Она неловко спустилась на дно сухой и песчаной ямы, оказавшейся ей по плечо, невольно подумала: ну чем не могилка? Сухая, уютная…
— Садись и сиди, — незлобиво приказал все тот же, в кубанке, наверно, здесь старший. Вдвоем с ее конвоиром они пошли за пригорок. Парень с автоматом остался, судя по всему, ее стеречь.
Она села на дно, боком прислонилась к песчаной стене ямы, в мокрых рукавах жакета сцепила настывшие руки. Она хотела только согреться и думала, сколько ей здесь сидеть. Но если посадили в яму, так, наверно, посидеть придется. Часовой наверху с кем-то тихо переговаривался, и она, напрягая слух, услышала обрывки разговора — поехал… когда приедет… а хер его знает… Торчи тут с ней…
Ясно, она для них — не большая радость, явилась во внеурочный час, и вот надо ее стеречь.

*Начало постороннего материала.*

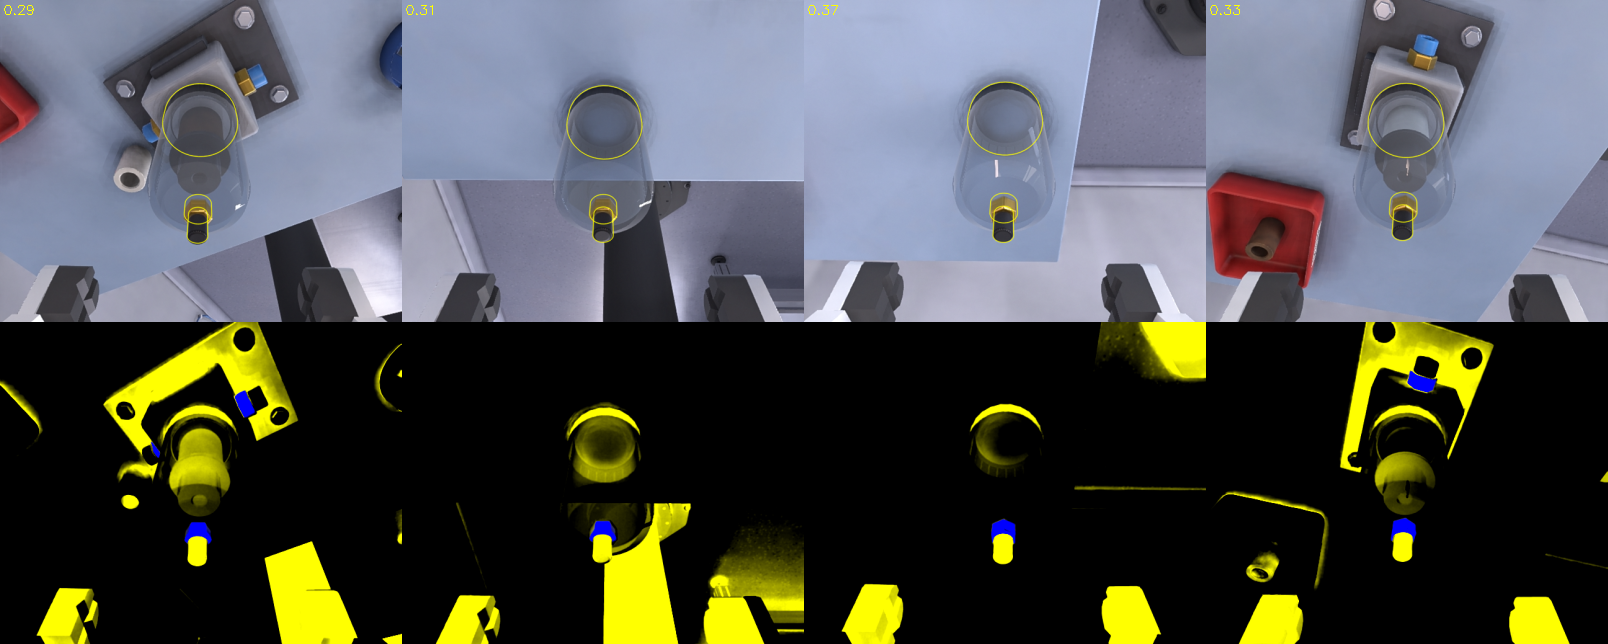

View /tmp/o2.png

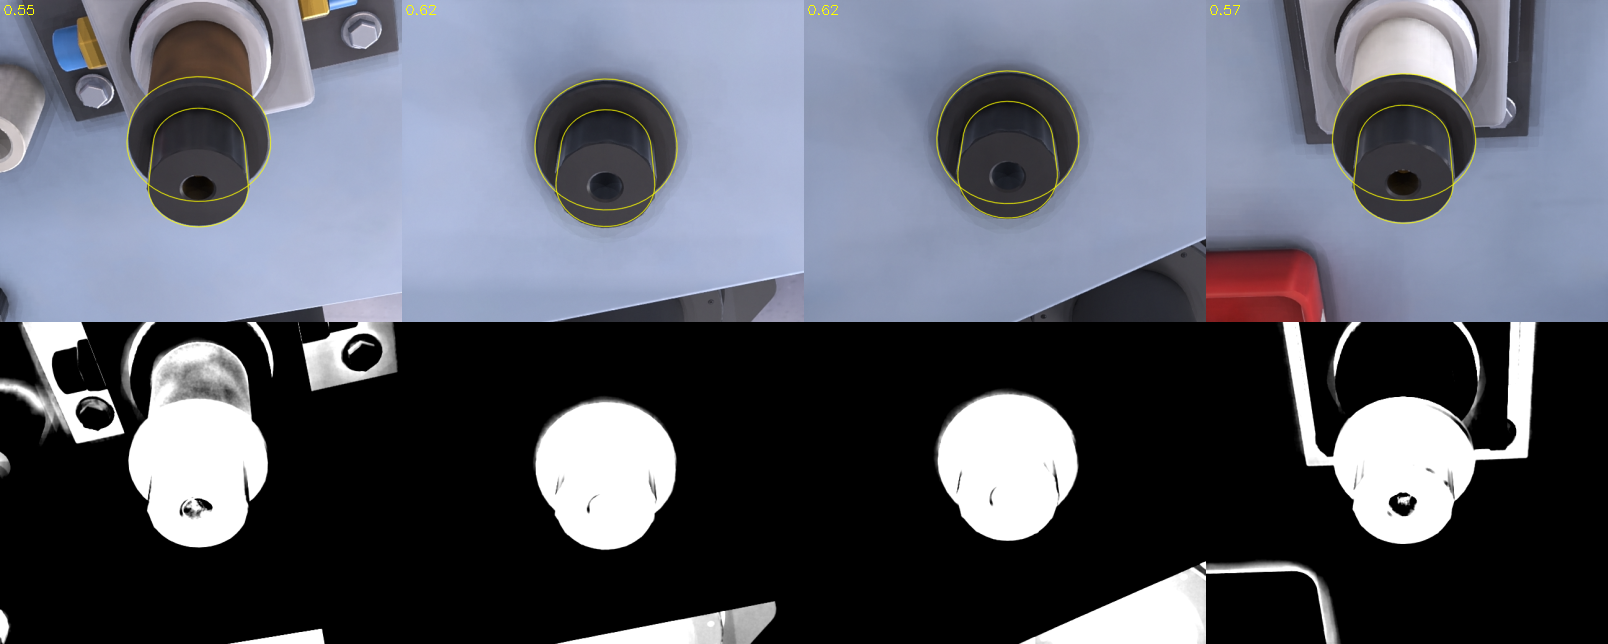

Да и тот, длинный ее конвоир, тоже всю ночь не спал, караулил, вел. Бедный партизанчик, с благодушной иронией вспомнила она и не в лад с прежними мыслями зло подумала о немцах — что натворили! Какое замешательство произвели в людях. Конечно, собственных сил оказалось маловато, набрали пособников, благо было из кого. Обиженных прежней властью хватало, о том позаботились большевики, все предвоенные годы по существу готовившие кадры для оккупации. В общем, поступили вполне предусмотрительно, иначе с кем бы теперь воевали эти партизанские отряды? Немцы далеко — за тысячу верст в Германии или за столько же на Восточном фронте. Эти же оказались как раз под рукой, близко и все знакомые. Бывшие свои, что во всех отношениях удобно. Кроме разве морального. Но в войну мораль значит ничтожно мало. Тем более для безбожников.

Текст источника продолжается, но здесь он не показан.